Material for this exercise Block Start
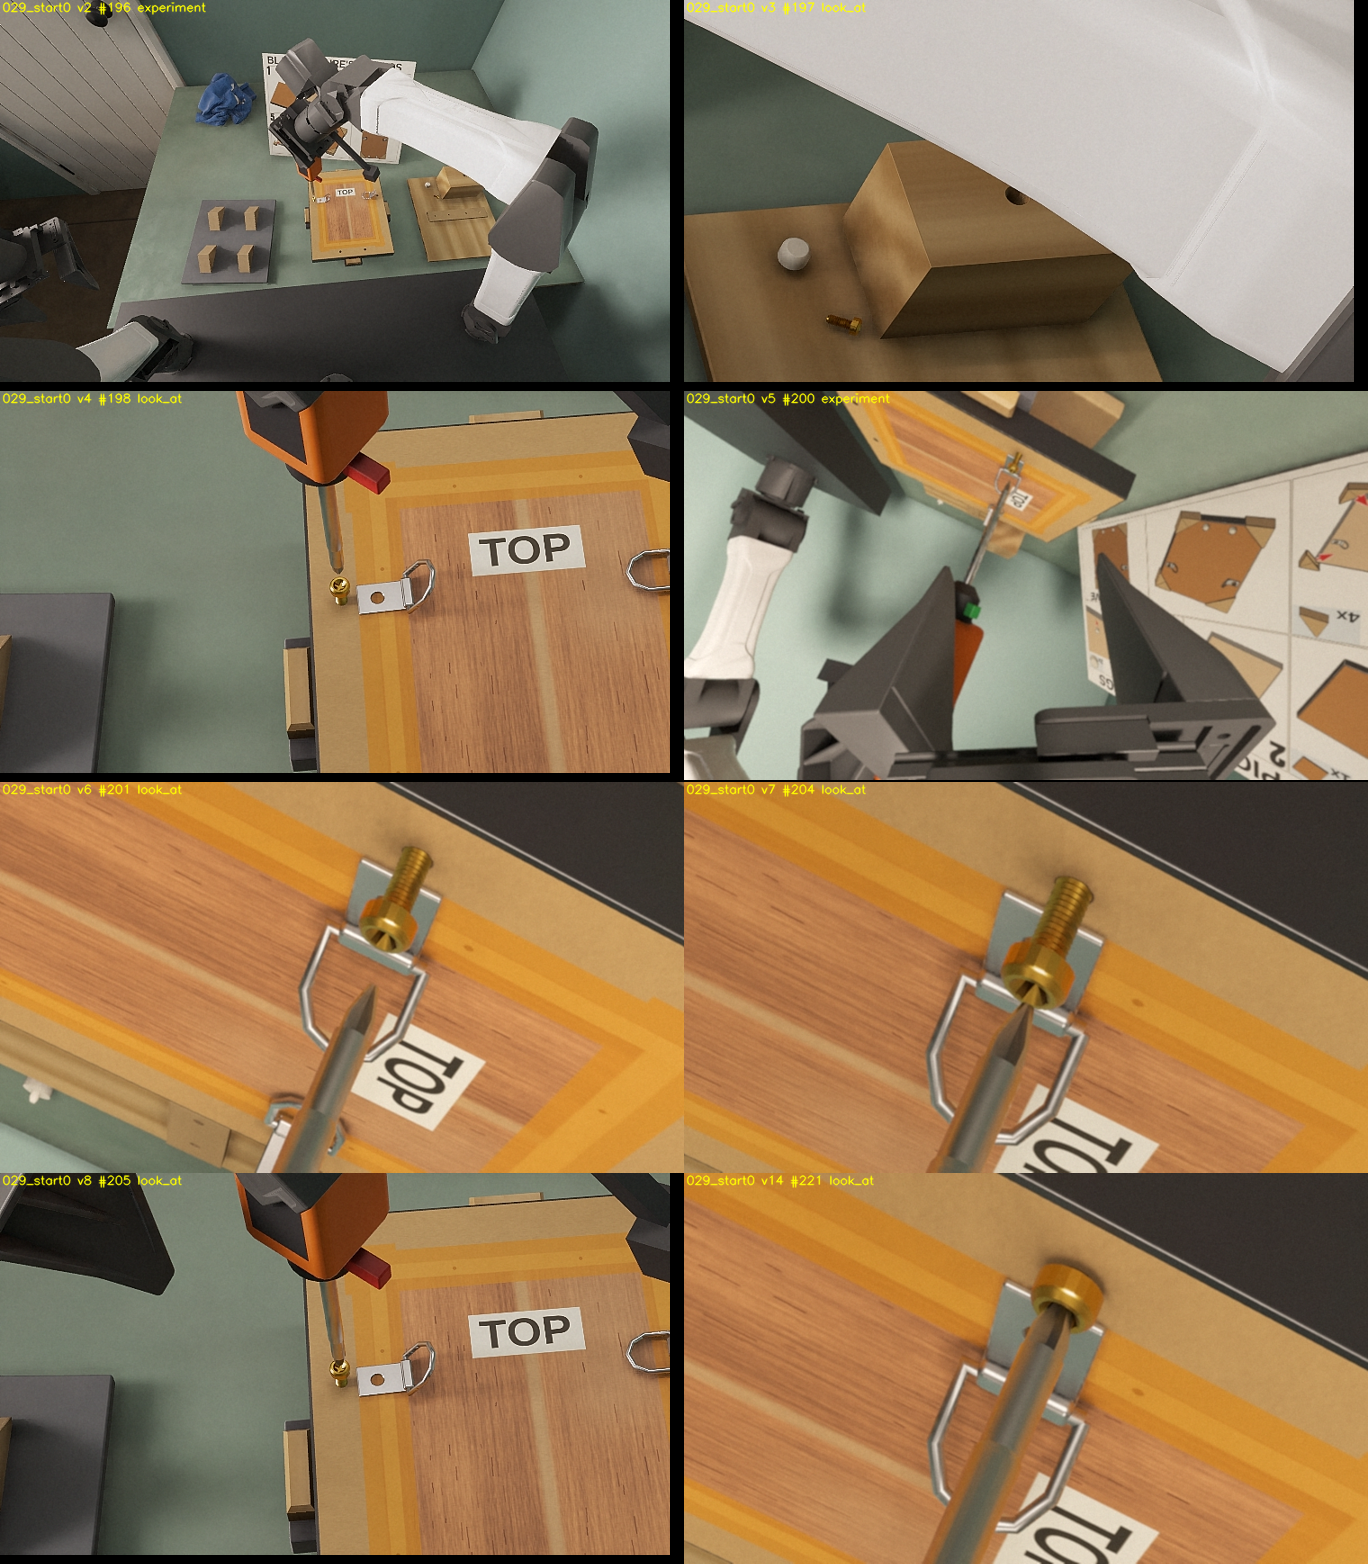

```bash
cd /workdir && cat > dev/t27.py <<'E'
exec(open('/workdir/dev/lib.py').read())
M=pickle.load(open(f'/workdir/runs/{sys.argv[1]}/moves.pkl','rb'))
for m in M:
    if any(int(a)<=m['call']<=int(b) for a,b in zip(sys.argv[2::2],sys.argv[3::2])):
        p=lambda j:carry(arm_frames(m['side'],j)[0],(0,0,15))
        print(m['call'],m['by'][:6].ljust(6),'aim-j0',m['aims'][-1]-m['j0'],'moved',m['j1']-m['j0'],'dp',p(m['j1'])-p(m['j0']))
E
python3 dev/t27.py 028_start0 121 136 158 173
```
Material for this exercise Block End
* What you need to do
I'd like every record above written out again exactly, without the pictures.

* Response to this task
```bash
cd /workdir && cat > dev/t27.py <<'E'
exec(open('/workdir/dev/lib.py').read())
M=pickle.load(open(f'/workdir/runs/{sys.argv[1]}/moves.pkl','rb'))
for m in M:
    if any(int(a)<=m['call']<=int(b) for a,b in zip(sys.argv[2::2],sys.argv[3::2])):
        p=lambda j:carry(arm_frames(m['side'],j)[0],(0,0,15))
        print(m['call'],m['by'][:6].ljust(6),'aim-j0',m['aims'][-1]-m['j0'],'moved',m['j1']-m['j0'],'dp',p(m['j1'])-p(m['j0']))
E
python3 dev/t27.py 028_start0 121 136 158 173
```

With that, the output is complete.